The white matter, which forms the “wiring” of the brain, has been less researched. Comprised primarily of nerve fibers encased in fat and known as axons, white matter connects neurons and is essential for brain health. But it can be fragile, thin and start to show small lesions as we get older.

These dilapidations may be precursors to cognitive decline. A worrying fact is the white matter has also been seen as being relatively static, endowed with little plasticity or ability to adapt to changes in our lives.

But Agnieszka Burzynska, a professor of neuroscience and human development at Colorado State University in Fort Collins, thought science might be underestimating white matter.

“She has been seen as an ugly, despised half-sister” of the gray matter, she said, being ignored and misjudged. Burzynska thought it likely that the white mass had as much plasticity as the gray one and was capable of reshaping itself, especially if people started to move.

So for the new study, which was published online in June in NeuroImage, she, her graduate student Andrea Mendez Colmenares and other colleagues set out to reform some people’s white matter.

They began by gathering nearly 250 elderly men and women who were sedentary but otherwise healthy. They tested the aerobic fitness and cognitive abilities of these volunteers in the laboratory and also measured the health and function of their white matter using a sophisticated form of MRI.

They then divided the volunteers into groups, one of which began a supervised program of stretching and balance training three times a week to serve as an active control. Another group began taking brisk walks together three times a week, for about 40 minutes each time. And the final group started dancing, meeting three times a week to learn and practice line dancing and group choreography.

All groups trained for six months and then returned to the lab to repeat the tests done at the beginning of the study.

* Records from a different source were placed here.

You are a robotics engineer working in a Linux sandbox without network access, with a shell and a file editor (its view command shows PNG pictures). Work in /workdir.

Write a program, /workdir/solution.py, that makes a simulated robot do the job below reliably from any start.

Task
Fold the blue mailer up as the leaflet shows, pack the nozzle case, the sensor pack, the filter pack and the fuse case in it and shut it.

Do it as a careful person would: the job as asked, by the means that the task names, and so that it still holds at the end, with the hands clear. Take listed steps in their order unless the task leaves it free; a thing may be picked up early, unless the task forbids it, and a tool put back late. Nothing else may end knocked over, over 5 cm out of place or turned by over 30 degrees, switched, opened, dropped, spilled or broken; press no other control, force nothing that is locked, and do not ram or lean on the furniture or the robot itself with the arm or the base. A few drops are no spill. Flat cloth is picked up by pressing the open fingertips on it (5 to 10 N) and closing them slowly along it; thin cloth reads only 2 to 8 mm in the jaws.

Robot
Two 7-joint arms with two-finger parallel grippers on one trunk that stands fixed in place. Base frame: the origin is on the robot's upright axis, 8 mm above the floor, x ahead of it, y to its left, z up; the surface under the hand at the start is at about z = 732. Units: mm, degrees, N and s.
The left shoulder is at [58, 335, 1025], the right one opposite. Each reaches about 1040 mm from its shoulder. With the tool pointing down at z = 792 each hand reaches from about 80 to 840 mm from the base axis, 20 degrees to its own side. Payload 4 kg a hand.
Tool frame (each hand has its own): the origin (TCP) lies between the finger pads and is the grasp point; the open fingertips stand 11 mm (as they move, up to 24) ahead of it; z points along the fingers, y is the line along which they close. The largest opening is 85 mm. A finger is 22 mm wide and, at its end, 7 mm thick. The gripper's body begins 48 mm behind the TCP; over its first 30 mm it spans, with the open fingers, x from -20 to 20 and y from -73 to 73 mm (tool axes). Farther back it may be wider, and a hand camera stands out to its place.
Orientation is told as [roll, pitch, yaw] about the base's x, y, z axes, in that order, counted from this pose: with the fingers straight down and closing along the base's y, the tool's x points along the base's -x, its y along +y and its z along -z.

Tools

Scientists found that the bodies and brains of many of the participants had changed. The walkers and dancers had increased their aerobic fitness, as predicted. More importantly, his white mass looked renewed. In the new MRIs, nerve fibers in certain parts of their brains appeared larger and any lesions had shrunk.

These desirable changes were more prevalent among hikers, who were also doing better on memory tests. The same did not happen with the dancers, in general.

Meanwhile, the white matter health of the non-aerobic control group members had declined after six months, with greater thinning, more axonal wear and tear and lower cognitive scores.

These findings hold great promise for those who exercise, said Dr. Burzynska. They tell us that white matter remains plastic and active no matter how old we are, and that a few brisk walks a week can be enough to polish the tissue and slow or stave off memory decline.

Of course, the brain changes were subtle and somewhat inconsistent. Burzynska and her colleagues had predicted, for example, that dancing would generate more white matter changes and cognitive improvements than walking, since dancing involves more learning and training. But walking proved more potent, suggesting that aerobic exercise itself is most important to white matter health.

“The dancers spent time in each session watching the instructors, not moving too much,” Burzynska said. “That must have affected your results.”

Participants in the study were over 60, were inactive, and had only exercised for six months. It remains unclear whether the brains of younger, fitter people would also benefit, or whether longer-term aerobic exercise could result in greater improvements in memory and thinking. But for now, says Burzynska, the results already constitute “a compelling argument for people to get up and move.” For the sake of your white mass.